The Supreme Court could eventually review USF False Claim Act (FCA) litigation, a lawyer in one of the cases said at an FCBA seminar Wednesday. Vinson & Elkins attorney Jeremy Marwell said fraud allegations against recipients of USF support don’t qualify under the FCA, but he acknowledged it’s a “close question,” particularly in light of mixed court rulings to date. While Marwell was on the winning side of a July 2014 E-rate decision by the 5th U.S. Circuit Court of Appeals, which ruled the FCA doesn’t apply to USF programs (United States ex rel. Shupe v. Cisco, No. 13-40807), other cases are pending in the 7th Circuit and D.C. Circuit, which could create a circuit split. Marwell said he “wouldn’t be surprised” if the cases go to the high court.

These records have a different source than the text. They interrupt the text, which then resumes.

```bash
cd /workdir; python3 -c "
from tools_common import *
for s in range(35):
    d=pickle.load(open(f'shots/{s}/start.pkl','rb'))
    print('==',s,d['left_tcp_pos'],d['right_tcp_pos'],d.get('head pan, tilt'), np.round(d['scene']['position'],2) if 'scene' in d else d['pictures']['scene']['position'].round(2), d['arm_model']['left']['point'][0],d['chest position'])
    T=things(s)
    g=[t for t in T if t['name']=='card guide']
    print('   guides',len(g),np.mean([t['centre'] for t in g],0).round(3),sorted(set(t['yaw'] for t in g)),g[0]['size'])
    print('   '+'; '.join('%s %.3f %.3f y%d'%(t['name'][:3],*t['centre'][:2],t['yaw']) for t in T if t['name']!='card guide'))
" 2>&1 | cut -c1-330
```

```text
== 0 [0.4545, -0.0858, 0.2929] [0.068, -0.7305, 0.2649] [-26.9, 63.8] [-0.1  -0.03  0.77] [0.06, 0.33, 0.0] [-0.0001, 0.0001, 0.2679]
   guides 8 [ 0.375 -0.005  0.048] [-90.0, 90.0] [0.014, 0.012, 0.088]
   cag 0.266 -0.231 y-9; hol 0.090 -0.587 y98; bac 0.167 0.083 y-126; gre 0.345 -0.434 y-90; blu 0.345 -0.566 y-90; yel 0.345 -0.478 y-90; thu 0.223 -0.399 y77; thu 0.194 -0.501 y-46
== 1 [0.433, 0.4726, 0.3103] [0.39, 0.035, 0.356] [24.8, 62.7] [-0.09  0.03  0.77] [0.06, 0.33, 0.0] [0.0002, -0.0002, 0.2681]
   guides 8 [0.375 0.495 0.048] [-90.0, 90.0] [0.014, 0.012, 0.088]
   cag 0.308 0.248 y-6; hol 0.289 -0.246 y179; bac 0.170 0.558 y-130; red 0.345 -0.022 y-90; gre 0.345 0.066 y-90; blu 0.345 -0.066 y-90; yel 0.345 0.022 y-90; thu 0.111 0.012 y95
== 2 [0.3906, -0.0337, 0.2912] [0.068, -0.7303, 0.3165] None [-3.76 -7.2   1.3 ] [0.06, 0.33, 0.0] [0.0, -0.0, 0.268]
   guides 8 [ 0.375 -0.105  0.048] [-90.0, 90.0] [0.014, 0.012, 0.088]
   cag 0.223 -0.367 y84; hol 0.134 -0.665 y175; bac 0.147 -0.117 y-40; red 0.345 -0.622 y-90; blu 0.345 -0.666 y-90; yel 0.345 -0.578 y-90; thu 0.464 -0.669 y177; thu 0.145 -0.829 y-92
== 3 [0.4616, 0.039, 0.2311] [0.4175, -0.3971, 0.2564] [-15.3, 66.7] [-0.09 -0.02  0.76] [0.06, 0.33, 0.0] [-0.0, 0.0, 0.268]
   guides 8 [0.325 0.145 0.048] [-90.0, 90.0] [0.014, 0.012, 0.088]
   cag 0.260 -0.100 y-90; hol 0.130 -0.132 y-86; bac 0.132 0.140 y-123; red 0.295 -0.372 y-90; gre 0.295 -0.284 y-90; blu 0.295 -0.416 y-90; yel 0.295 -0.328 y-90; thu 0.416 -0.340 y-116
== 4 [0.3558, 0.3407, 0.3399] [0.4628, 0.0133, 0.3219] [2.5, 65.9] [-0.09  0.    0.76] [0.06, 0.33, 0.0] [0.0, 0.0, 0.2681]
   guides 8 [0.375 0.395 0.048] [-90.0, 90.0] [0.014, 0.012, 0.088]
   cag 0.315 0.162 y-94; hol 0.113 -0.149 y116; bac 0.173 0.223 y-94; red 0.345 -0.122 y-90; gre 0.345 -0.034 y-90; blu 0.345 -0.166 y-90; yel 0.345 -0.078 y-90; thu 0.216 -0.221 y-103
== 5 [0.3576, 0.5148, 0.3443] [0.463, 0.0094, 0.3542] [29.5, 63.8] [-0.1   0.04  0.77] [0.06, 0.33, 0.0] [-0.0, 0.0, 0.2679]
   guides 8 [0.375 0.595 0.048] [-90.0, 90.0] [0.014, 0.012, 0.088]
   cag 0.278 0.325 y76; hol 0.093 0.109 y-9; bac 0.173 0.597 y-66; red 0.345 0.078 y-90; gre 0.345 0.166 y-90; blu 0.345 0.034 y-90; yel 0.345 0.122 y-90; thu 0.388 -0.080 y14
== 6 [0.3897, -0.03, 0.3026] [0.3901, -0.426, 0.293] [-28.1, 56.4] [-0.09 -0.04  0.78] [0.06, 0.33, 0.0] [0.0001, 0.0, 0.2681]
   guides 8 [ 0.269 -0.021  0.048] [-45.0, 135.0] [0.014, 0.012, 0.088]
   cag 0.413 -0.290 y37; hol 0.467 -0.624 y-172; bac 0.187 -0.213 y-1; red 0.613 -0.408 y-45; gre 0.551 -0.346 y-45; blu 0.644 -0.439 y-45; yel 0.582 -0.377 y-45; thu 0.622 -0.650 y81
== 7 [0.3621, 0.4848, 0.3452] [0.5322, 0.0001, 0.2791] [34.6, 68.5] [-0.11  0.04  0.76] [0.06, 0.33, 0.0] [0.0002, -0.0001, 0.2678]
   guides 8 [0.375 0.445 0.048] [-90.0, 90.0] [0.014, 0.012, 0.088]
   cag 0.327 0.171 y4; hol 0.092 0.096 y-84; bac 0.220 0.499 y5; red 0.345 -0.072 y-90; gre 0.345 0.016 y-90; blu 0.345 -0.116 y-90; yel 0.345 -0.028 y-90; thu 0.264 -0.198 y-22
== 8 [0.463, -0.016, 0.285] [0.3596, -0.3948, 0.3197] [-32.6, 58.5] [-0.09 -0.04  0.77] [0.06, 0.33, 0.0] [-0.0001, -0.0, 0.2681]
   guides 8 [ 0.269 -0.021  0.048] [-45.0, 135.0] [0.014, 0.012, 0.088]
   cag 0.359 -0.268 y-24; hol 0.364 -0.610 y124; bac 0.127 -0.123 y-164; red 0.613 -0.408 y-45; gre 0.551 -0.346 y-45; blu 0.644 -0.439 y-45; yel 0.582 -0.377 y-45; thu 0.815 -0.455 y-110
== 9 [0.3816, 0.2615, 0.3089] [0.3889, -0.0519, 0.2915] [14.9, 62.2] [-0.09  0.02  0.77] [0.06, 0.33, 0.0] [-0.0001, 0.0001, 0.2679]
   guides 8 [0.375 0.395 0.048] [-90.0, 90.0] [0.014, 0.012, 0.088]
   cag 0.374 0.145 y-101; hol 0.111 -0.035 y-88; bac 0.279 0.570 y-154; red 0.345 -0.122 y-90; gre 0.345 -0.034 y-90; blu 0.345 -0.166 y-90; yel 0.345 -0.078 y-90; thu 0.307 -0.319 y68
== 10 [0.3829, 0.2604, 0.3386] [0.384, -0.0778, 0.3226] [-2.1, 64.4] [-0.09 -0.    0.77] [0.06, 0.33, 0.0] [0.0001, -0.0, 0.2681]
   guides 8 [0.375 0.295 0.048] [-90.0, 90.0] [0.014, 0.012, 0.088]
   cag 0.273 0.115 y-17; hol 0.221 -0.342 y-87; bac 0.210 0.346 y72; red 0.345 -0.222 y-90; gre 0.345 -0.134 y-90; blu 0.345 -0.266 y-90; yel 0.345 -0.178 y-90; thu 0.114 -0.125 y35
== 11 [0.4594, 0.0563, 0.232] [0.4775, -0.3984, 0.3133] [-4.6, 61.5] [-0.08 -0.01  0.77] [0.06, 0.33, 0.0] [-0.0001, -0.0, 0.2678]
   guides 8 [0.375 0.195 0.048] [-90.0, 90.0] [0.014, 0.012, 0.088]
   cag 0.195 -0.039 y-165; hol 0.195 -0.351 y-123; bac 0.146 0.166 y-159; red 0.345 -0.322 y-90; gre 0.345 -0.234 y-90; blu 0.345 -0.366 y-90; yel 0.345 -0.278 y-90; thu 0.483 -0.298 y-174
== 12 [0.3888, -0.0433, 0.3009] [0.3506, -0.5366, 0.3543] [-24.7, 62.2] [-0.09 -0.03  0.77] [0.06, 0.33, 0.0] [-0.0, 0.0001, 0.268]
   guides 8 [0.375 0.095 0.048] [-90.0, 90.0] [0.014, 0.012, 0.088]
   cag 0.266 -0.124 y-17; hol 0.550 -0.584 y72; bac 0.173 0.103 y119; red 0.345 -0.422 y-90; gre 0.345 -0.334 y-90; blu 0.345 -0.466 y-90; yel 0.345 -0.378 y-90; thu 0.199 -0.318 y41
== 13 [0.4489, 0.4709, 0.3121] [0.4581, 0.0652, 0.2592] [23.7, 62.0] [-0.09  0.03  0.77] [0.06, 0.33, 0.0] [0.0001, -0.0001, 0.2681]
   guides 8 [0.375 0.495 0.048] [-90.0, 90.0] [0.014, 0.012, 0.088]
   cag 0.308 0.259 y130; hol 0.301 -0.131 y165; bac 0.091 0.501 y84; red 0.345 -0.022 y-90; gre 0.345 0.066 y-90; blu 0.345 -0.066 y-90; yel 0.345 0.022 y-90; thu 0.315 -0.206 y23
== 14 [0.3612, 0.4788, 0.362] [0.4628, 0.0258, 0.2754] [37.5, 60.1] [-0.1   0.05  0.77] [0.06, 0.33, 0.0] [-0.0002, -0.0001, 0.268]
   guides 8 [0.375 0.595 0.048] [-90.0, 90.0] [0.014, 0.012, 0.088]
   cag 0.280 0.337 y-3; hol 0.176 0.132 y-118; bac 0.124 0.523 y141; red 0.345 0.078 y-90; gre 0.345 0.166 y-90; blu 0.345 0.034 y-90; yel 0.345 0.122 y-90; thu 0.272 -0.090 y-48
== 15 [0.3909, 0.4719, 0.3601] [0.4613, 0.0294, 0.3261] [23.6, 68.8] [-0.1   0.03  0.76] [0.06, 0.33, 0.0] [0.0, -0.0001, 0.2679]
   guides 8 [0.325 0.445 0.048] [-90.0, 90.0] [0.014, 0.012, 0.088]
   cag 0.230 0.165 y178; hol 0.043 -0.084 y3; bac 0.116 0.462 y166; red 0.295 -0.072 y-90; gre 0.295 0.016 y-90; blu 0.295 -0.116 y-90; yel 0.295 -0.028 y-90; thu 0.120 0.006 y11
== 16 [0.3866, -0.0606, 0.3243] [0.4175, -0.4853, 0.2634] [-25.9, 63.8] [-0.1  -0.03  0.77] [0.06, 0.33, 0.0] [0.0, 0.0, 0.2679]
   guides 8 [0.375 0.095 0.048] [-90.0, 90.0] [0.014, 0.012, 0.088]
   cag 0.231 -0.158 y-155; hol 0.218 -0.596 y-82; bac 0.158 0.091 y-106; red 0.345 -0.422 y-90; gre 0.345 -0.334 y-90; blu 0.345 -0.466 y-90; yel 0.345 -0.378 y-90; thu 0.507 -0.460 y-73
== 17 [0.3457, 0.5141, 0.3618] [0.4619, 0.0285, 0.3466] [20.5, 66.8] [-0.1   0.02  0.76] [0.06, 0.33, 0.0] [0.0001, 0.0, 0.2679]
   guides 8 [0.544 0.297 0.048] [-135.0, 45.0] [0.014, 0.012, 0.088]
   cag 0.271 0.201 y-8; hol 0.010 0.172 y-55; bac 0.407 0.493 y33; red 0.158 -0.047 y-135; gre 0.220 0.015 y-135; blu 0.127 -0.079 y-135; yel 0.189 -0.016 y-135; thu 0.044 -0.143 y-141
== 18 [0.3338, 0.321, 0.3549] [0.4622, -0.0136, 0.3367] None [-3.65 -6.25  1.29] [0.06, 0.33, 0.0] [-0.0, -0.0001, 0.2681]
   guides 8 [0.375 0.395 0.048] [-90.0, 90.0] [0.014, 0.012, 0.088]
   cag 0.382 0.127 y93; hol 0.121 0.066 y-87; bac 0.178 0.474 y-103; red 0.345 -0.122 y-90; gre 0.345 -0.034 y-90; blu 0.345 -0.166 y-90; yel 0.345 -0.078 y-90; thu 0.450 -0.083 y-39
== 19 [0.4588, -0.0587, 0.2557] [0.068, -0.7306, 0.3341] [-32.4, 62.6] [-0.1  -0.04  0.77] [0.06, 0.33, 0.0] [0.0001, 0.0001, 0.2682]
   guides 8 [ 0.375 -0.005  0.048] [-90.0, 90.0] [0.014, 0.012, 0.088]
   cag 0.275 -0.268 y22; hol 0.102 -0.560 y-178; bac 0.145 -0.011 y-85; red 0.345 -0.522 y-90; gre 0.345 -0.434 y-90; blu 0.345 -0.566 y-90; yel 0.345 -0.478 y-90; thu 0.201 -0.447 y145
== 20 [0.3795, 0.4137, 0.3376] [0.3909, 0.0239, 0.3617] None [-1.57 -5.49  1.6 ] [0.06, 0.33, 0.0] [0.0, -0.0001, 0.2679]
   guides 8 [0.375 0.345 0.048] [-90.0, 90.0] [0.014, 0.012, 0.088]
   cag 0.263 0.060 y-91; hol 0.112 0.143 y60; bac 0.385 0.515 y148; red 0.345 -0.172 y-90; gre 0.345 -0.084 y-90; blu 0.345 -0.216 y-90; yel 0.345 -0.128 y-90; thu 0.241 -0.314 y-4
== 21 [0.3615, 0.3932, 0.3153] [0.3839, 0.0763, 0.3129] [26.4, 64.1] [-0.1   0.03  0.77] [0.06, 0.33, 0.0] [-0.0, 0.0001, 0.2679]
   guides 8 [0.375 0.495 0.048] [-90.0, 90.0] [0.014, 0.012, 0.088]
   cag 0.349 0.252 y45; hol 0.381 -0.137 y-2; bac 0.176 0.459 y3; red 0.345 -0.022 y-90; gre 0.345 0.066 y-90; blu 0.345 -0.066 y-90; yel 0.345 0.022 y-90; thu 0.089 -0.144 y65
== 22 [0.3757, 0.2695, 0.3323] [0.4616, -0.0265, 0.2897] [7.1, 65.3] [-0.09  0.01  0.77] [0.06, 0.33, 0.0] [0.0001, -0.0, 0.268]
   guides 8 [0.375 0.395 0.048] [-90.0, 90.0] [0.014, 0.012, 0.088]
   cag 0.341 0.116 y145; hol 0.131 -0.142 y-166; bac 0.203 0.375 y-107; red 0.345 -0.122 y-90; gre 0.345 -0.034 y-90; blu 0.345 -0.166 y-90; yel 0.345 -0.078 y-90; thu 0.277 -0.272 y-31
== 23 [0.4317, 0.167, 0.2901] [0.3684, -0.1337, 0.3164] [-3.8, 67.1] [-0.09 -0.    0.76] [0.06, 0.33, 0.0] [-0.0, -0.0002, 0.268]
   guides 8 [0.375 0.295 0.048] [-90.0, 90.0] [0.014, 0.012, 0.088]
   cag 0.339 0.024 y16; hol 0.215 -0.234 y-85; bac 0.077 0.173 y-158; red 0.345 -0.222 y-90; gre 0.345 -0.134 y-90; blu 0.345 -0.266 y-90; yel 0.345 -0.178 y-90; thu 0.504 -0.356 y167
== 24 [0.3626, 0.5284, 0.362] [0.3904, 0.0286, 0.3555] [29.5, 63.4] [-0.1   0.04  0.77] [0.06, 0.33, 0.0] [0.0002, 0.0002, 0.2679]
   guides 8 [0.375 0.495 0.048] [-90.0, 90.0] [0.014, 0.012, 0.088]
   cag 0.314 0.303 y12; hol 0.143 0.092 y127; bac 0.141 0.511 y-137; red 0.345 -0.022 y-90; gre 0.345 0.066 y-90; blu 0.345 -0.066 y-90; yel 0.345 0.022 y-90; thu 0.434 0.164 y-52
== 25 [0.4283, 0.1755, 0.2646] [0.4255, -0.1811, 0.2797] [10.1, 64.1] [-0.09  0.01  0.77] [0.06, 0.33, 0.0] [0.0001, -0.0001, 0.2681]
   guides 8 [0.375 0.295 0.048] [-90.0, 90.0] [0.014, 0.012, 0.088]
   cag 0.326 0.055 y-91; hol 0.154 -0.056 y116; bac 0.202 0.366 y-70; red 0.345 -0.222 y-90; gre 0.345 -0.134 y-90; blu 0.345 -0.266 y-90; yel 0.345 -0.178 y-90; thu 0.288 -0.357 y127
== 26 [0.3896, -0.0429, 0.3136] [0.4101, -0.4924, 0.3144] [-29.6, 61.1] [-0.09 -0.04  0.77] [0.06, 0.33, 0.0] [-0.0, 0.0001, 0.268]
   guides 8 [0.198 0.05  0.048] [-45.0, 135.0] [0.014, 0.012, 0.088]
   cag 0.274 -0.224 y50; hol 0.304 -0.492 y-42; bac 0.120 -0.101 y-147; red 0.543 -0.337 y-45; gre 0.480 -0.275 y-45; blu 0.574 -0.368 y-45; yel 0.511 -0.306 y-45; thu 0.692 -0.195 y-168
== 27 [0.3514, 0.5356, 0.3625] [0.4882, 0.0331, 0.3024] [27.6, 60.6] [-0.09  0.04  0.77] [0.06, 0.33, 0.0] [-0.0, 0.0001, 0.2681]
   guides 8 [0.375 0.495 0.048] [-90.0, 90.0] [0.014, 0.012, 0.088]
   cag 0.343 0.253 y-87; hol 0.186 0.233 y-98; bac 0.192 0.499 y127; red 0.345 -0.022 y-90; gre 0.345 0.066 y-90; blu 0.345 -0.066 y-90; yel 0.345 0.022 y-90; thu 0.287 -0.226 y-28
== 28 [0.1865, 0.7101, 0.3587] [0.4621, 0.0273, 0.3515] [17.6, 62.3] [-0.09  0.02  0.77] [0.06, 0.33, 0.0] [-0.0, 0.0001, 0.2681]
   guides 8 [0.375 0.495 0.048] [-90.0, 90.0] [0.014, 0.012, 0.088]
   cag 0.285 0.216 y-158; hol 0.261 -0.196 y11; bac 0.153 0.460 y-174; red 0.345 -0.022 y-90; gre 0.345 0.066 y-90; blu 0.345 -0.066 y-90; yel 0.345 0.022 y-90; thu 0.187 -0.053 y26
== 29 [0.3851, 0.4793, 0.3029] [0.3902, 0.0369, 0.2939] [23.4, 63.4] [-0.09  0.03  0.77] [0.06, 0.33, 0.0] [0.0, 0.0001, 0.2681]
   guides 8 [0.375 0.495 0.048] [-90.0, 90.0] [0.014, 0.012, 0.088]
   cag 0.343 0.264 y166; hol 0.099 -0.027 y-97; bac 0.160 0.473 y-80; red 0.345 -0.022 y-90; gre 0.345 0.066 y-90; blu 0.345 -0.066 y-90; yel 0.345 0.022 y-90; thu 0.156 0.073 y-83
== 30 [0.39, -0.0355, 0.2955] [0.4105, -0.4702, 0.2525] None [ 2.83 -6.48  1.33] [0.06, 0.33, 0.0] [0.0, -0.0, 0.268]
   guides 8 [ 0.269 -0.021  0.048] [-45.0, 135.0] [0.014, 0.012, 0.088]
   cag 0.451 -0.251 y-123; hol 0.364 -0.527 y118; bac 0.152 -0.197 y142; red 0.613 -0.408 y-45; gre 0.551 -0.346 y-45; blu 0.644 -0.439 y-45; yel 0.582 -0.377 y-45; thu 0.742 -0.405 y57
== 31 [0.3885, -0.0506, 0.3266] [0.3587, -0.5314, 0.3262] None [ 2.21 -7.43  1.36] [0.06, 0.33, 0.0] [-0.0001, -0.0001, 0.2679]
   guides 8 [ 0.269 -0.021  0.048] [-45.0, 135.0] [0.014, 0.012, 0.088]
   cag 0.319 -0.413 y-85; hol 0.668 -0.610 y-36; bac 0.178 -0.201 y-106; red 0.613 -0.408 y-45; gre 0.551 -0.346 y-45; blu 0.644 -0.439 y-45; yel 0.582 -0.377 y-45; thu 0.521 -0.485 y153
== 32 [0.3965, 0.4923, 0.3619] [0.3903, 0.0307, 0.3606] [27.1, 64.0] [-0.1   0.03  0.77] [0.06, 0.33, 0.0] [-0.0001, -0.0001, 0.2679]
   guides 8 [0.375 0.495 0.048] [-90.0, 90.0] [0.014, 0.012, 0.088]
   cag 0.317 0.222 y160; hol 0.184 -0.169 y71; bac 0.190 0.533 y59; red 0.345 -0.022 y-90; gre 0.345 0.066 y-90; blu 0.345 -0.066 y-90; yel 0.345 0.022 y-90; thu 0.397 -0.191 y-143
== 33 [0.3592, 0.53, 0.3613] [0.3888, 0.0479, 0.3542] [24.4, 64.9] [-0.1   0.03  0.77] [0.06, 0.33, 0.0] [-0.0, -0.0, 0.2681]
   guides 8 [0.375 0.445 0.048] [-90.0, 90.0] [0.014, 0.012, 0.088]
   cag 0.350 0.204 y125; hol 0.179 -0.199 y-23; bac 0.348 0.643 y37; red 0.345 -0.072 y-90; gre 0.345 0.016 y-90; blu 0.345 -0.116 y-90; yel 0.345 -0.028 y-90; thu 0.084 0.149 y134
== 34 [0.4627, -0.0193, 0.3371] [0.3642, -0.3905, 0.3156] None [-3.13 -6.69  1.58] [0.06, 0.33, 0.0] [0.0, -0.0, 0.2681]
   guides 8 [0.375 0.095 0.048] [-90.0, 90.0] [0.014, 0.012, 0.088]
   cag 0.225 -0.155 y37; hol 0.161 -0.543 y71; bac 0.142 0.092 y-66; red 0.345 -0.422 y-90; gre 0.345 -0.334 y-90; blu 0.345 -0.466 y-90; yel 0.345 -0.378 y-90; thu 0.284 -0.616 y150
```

AT&T compared FCC partial relief for telcos to a kid shoveling only half a sidewalk after a snowstorm. In a blog post Wednesday, Vice President-Federal Regulatory Hank Hultquist noted the FCC in December partially denied a USTelecom petition that the agency forbear from applying various regulations, including a request that price-cap ILECs be relieved of universal service obligations where they no longer receive USF support (see 1512170052). “In explaining this denial, the FCC sounds an awful lot like a kid explaining why he shoveled only part of the sidewalk,” he said. “Of course, the FCC knows that it has not provided sufficient universal service support for these high-cost and extremely high-cost areas. But it hopes to escape its responsibility by invoking the farcical claim that price cap ILECs continue to be 'eligible' for other universal service support (e.g., Lifeline) in these areas.” Hultquist termed “ridiculous” FCC arguments that USTelecom didn't make the case for USF relief and that AT&T data was lacking because the agency didn’t adopt a related cost model. "If the FCC doesn’t want to fund universal service obligations in these areas, it should just get rid of them, as USTelecom asked it to do,” he said. “Unfortunately, the FCC appears determined to try to maintain the obligations without taking responsibility for them. I think it’s time for someone -- like an appellate court or Congress -- to tell them to pick up the shovel and do the job right.” AT&T has challenged the order and a related previous order in court (see 1601110036). The FCC had no comment Wednesday. Chairman Tom Wheeler had proposed some extra USF voice support for carriers, but Commissioner Ajit Pai said it was inadequate and an agency majority didn't vote for it.